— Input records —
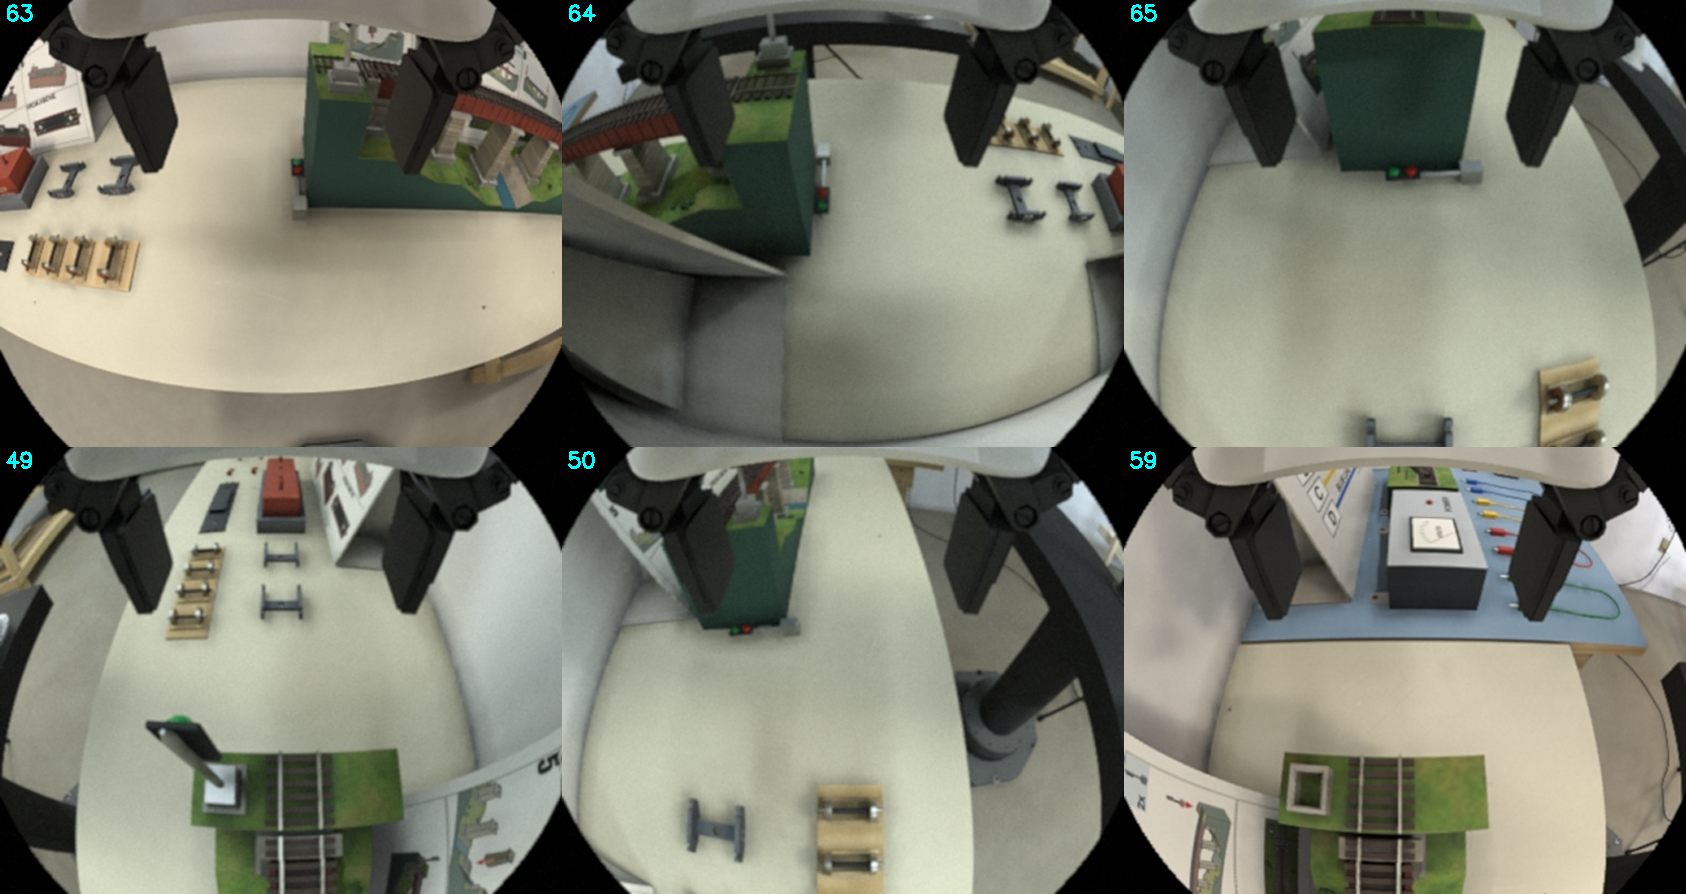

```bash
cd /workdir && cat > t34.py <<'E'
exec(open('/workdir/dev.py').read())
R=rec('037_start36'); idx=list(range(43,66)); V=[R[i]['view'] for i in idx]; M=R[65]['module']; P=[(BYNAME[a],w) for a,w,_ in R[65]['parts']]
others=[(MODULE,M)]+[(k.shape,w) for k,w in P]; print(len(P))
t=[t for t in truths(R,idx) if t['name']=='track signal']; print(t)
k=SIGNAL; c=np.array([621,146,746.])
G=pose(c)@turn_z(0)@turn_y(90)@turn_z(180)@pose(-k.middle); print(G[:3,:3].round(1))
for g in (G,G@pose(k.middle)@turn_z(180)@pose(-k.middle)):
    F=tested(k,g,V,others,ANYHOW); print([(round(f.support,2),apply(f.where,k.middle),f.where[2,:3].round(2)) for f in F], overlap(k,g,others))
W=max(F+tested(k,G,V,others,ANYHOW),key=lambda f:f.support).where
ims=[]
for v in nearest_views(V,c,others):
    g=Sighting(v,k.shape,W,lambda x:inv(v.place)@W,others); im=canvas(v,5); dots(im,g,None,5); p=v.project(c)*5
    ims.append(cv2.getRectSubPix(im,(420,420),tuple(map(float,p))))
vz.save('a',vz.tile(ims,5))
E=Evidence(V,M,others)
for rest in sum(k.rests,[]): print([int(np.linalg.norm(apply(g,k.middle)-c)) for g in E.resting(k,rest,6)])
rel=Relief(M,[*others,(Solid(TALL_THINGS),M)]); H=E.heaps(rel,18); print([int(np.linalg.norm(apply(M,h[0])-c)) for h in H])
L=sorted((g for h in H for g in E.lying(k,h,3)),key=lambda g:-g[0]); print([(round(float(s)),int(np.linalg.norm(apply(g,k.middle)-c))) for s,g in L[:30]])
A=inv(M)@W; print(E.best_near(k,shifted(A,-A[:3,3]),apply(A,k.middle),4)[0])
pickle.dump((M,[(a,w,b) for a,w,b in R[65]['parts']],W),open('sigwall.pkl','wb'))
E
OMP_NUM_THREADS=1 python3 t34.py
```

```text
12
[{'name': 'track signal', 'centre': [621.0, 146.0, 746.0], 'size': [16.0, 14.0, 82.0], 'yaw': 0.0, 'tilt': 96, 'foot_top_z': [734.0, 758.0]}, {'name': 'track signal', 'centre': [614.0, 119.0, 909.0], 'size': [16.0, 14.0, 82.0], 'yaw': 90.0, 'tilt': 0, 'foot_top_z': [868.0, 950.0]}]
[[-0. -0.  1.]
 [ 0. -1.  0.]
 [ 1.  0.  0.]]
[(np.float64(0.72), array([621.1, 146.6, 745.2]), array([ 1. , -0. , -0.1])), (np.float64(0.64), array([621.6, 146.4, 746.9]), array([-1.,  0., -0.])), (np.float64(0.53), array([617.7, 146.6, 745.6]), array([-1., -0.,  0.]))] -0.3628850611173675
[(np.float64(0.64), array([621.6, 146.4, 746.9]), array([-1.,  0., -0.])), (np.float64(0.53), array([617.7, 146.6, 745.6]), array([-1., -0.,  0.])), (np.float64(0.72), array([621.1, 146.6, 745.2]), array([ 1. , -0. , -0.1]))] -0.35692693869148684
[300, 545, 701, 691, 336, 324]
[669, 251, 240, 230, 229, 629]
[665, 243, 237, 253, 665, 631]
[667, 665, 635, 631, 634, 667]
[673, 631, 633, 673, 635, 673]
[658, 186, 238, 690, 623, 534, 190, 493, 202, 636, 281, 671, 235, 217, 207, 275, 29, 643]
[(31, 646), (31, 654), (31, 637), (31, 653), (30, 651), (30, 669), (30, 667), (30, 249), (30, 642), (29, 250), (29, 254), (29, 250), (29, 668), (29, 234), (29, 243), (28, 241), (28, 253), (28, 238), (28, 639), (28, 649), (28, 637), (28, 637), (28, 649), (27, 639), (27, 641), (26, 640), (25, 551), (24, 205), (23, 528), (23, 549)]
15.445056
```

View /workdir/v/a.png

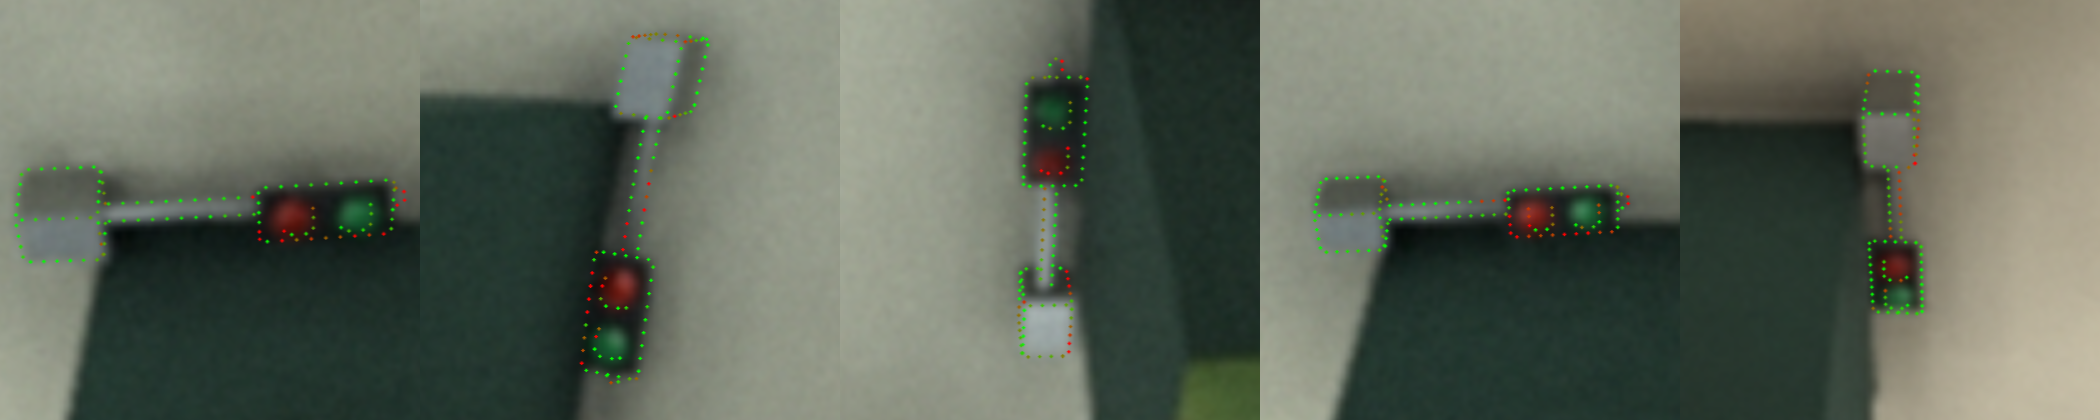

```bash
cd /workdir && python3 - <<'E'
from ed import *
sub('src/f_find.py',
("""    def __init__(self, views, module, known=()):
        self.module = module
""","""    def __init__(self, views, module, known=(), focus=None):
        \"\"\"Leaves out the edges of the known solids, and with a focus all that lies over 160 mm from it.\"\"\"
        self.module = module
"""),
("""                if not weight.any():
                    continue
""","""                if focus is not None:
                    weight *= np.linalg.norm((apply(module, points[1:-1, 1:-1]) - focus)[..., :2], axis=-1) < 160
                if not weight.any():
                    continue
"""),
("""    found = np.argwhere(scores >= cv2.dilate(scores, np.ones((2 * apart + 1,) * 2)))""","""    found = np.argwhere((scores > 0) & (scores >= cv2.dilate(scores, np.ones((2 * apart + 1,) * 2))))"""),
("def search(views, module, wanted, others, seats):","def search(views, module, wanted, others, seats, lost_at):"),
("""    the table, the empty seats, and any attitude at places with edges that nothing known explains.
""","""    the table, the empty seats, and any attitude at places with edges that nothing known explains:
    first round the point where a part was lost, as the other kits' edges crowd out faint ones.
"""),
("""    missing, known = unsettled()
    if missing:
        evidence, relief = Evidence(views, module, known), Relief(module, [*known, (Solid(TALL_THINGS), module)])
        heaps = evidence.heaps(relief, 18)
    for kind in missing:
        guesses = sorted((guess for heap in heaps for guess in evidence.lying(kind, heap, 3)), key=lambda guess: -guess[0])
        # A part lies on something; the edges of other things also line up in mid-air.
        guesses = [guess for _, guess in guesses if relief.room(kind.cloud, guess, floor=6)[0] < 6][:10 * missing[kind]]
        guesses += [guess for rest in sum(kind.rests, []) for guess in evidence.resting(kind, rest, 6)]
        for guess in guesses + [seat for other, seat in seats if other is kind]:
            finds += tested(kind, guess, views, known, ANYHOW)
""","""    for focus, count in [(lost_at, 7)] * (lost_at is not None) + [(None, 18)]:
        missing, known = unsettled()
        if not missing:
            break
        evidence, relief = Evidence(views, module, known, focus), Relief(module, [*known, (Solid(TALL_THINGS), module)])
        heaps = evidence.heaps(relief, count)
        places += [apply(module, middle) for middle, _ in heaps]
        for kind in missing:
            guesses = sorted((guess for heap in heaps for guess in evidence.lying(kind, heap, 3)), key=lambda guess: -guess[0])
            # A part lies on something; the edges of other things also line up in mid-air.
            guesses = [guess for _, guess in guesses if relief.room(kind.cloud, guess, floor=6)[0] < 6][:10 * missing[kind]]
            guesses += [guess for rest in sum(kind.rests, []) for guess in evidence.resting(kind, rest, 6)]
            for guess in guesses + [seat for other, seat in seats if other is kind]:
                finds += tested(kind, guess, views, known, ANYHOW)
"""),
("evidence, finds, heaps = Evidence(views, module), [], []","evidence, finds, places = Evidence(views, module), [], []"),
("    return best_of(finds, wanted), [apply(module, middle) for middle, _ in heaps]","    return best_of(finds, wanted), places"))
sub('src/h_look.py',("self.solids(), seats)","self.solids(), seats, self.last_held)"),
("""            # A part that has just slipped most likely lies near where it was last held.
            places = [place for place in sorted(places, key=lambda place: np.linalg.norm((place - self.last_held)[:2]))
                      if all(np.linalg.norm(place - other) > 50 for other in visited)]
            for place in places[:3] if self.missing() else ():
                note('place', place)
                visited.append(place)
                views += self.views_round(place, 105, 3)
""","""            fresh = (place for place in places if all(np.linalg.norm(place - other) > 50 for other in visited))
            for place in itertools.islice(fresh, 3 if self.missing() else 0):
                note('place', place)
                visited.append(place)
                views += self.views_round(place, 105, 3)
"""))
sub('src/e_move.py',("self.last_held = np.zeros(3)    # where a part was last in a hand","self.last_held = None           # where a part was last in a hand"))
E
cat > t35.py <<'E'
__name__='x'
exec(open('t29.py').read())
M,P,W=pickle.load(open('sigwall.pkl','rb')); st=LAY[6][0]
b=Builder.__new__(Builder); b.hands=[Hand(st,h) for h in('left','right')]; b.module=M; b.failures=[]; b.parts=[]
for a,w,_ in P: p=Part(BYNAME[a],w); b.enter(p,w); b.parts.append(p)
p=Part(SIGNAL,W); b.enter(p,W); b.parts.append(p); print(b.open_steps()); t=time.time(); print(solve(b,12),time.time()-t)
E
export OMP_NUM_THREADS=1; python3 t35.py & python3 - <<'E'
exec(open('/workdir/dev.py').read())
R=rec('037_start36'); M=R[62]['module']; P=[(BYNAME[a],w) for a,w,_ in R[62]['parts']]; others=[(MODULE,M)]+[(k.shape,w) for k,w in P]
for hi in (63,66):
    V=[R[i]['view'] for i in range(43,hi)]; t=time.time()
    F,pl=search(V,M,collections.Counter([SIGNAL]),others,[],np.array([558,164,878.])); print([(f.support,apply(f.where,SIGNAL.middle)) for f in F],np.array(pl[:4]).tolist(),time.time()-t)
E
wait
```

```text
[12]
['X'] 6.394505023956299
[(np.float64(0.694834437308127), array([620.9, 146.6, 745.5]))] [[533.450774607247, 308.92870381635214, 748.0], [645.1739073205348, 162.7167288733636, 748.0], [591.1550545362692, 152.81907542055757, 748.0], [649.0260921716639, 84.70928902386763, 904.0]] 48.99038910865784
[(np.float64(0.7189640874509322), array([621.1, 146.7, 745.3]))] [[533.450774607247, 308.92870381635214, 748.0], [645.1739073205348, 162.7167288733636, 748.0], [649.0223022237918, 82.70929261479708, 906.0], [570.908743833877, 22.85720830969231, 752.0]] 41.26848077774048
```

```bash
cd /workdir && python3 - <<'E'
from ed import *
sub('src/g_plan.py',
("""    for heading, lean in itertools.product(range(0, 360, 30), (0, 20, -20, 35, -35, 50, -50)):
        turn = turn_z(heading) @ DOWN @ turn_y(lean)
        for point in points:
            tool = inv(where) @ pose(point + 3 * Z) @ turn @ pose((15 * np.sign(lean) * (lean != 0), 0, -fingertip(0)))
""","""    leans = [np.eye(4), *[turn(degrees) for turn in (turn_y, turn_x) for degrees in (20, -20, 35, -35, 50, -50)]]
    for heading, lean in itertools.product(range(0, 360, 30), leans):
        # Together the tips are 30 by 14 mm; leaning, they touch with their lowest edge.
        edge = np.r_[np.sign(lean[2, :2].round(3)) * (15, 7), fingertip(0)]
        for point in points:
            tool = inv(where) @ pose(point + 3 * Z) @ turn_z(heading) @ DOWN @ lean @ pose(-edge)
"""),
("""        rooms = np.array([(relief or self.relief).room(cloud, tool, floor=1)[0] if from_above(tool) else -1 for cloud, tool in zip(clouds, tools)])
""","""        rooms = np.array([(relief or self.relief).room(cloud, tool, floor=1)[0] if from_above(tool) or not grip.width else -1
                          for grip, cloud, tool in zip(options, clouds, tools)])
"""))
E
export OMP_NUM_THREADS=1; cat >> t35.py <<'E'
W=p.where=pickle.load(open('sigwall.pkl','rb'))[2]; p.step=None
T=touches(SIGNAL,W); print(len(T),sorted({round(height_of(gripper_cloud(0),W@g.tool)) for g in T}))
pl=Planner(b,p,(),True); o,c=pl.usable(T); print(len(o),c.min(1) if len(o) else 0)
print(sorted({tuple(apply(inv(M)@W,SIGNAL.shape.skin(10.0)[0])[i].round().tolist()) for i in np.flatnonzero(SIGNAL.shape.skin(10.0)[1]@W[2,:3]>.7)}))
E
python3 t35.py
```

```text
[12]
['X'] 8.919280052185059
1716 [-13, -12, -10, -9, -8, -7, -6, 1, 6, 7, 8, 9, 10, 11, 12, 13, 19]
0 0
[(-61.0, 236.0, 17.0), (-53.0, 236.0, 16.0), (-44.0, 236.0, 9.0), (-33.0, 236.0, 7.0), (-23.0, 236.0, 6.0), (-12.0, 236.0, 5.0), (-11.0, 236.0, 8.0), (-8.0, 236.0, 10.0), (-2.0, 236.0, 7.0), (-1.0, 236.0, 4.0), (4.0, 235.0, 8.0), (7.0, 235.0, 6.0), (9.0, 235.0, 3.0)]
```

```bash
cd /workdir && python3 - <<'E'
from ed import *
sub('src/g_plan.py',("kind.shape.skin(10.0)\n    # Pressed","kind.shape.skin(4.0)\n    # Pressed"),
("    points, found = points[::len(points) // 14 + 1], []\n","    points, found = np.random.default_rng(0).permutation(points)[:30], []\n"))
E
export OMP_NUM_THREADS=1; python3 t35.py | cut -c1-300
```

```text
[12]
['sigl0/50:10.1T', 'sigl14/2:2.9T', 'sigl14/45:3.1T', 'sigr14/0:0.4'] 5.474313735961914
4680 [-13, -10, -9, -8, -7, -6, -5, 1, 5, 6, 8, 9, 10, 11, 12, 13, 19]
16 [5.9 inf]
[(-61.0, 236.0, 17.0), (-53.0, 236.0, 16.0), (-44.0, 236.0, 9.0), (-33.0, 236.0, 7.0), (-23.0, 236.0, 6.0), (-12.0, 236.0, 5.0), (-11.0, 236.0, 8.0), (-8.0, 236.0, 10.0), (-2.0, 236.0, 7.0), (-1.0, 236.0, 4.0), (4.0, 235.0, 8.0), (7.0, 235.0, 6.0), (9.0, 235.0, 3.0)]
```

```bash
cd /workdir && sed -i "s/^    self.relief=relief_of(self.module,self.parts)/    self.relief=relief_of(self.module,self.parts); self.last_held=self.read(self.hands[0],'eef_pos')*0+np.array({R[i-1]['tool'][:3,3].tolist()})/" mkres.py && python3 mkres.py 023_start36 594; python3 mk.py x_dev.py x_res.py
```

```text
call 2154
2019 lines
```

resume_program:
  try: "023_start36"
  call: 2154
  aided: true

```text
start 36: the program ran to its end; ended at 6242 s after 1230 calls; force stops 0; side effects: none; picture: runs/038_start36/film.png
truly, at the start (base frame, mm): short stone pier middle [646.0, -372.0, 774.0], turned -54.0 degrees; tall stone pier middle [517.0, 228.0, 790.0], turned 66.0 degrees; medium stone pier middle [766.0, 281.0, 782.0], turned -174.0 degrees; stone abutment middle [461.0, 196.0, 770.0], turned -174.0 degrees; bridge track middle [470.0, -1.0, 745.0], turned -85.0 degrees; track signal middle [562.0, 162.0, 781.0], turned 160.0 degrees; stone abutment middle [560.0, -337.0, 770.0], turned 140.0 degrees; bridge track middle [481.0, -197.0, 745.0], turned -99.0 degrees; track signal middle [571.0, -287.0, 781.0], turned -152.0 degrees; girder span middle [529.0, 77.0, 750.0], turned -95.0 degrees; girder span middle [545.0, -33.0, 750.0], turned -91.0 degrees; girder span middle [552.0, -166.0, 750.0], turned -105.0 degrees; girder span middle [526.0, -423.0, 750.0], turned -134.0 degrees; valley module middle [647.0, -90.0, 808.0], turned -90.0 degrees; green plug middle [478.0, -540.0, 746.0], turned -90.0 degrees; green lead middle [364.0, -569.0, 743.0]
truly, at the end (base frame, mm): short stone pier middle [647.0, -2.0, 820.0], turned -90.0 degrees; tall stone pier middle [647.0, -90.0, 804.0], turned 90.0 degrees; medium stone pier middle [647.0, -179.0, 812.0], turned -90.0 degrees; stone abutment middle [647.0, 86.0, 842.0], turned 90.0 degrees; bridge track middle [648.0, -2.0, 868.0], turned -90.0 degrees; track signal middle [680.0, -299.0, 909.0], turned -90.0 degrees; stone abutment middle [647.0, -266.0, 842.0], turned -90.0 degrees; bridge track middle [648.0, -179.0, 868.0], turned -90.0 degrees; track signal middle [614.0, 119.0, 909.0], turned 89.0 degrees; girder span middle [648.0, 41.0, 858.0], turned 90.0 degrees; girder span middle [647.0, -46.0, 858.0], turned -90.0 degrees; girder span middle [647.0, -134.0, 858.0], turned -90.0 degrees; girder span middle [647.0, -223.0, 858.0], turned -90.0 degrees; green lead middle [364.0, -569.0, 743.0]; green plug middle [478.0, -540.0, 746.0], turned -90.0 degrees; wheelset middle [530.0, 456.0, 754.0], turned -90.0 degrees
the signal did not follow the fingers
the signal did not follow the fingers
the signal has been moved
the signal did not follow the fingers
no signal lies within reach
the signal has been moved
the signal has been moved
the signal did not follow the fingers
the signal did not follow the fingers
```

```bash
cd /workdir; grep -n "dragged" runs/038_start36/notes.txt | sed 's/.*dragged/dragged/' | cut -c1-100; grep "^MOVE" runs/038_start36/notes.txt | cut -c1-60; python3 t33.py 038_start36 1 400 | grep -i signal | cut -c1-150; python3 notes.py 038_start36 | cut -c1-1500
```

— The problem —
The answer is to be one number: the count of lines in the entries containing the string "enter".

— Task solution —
2